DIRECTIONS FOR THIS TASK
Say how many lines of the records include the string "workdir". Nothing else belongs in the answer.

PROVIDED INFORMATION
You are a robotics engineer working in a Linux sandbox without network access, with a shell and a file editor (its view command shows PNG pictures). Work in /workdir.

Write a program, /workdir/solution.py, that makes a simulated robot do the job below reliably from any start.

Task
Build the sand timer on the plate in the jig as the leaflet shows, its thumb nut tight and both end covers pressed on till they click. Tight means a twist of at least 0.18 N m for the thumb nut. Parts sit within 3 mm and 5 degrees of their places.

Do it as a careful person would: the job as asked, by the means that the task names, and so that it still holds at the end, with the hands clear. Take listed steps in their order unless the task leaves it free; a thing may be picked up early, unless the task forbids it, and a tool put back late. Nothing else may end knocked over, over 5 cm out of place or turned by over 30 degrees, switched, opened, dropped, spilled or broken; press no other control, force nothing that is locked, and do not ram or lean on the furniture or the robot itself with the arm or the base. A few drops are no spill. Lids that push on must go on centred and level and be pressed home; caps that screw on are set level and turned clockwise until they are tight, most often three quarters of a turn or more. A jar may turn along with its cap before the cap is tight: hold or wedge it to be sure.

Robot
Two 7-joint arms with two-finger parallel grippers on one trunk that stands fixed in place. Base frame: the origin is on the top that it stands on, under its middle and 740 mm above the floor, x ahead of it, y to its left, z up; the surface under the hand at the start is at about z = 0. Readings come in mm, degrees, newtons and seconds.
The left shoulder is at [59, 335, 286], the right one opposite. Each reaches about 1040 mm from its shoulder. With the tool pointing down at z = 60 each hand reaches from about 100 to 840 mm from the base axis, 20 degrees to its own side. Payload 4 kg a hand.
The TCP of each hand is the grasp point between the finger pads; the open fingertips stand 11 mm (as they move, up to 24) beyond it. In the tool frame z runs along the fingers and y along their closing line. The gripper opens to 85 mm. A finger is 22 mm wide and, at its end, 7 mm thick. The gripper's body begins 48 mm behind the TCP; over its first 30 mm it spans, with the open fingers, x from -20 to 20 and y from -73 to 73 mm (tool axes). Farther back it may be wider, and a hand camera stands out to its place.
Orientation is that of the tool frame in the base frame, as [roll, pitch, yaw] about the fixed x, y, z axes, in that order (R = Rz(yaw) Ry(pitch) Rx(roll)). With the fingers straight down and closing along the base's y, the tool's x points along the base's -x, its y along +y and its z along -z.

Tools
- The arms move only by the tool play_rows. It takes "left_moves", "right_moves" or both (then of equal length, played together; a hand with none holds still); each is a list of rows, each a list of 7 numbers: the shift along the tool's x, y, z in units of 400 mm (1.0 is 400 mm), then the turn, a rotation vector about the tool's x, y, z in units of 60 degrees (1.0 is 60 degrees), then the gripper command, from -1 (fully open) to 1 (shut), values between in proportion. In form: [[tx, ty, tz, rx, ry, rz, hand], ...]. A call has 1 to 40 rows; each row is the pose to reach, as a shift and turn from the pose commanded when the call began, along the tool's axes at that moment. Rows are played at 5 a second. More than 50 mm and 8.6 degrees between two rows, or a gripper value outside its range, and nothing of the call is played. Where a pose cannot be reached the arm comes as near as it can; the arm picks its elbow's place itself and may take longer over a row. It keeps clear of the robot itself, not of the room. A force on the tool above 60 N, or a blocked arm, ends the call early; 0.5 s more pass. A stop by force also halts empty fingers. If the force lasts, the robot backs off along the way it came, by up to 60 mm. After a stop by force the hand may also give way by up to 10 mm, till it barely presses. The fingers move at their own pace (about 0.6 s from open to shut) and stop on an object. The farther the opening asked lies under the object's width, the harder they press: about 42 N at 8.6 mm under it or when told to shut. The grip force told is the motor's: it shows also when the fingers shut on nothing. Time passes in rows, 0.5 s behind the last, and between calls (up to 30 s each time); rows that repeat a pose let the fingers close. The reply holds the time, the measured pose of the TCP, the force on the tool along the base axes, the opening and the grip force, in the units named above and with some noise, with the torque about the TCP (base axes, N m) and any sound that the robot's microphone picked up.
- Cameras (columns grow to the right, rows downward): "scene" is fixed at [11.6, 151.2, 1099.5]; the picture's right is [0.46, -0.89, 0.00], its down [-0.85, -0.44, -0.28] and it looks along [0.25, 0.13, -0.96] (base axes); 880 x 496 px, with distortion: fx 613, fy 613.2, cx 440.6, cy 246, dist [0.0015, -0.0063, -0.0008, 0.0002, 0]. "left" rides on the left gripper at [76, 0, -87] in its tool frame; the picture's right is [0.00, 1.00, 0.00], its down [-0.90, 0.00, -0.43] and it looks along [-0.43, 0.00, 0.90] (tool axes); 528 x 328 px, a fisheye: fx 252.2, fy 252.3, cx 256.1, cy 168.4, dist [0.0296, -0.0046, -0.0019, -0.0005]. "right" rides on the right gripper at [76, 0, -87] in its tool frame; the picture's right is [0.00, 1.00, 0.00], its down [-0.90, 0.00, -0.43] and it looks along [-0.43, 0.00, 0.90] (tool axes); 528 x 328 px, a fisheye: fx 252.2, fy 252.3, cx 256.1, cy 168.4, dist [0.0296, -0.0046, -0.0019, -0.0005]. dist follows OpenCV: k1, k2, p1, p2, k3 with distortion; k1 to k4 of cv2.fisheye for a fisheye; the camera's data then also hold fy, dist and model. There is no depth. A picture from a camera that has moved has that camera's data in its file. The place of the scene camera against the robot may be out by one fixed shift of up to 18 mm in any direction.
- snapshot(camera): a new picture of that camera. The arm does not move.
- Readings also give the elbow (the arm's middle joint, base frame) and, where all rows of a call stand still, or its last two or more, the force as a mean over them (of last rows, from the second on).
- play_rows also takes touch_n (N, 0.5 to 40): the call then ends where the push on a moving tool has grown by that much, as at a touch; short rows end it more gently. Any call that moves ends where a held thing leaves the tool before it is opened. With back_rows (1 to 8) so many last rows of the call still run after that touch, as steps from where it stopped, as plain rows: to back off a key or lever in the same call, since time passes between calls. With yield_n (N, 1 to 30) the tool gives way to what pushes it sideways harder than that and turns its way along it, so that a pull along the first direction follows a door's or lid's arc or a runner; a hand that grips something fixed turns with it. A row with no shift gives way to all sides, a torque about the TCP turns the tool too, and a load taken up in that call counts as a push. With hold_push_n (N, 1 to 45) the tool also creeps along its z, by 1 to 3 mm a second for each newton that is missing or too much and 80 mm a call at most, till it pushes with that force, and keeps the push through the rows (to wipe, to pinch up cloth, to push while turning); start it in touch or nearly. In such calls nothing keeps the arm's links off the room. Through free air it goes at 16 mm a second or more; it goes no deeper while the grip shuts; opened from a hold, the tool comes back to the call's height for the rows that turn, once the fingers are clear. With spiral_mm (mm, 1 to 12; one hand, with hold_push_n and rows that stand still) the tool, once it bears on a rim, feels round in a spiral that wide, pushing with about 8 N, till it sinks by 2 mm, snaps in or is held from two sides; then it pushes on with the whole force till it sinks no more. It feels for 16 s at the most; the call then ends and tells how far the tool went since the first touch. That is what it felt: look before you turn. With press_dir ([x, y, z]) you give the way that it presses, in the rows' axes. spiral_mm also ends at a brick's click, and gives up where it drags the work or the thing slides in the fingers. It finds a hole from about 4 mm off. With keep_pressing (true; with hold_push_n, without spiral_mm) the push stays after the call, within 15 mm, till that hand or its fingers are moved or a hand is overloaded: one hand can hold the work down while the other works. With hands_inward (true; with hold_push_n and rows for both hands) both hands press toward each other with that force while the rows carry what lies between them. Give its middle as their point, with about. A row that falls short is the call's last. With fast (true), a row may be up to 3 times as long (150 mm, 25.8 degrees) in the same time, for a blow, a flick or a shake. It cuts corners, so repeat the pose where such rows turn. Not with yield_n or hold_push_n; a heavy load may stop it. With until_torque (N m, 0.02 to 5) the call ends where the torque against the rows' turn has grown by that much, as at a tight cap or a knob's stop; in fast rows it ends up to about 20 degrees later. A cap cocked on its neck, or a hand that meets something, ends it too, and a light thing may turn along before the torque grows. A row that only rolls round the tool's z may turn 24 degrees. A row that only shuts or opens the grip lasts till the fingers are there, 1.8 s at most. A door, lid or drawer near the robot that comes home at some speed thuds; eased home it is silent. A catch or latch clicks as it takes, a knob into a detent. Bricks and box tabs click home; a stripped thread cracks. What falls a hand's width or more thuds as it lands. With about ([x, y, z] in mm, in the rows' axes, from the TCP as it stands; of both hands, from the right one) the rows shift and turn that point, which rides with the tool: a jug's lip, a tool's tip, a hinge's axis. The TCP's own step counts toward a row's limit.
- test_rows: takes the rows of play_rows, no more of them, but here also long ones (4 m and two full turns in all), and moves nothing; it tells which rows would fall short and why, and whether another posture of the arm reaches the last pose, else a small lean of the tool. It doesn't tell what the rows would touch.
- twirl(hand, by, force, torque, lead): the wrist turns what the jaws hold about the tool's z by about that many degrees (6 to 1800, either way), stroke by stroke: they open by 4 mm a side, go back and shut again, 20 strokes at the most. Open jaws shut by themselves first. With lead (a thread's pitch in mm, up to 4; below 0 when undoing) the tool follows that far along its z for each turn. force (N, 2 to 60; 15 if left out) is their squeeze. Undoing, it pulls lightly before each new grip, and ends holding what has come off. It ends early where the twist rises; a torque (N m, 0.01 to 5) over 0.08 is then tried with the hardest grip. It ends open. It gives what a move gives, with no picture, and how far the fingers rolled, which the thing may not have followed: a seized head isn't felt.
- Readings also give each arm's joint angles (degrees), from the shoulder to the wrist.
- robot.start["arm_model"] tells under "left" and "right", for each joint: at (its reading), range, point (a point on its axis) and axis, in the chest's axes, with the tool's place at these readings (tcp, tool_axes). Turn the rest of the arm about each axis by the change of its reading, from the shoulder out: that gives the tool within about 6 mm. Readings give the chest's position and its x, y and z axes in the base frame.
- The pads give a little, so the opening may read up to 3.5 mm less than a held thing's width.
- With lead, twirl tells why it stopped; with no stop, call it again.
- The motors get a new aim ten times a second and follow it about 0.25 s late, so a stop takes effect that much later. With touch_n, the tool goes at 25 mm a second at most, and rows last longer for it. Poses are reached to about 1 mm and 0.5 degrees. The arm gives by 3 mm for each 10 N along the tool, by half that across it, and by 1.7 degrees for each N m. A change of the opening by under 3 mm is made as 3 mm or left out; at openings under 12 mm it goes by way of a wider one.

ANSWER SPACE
2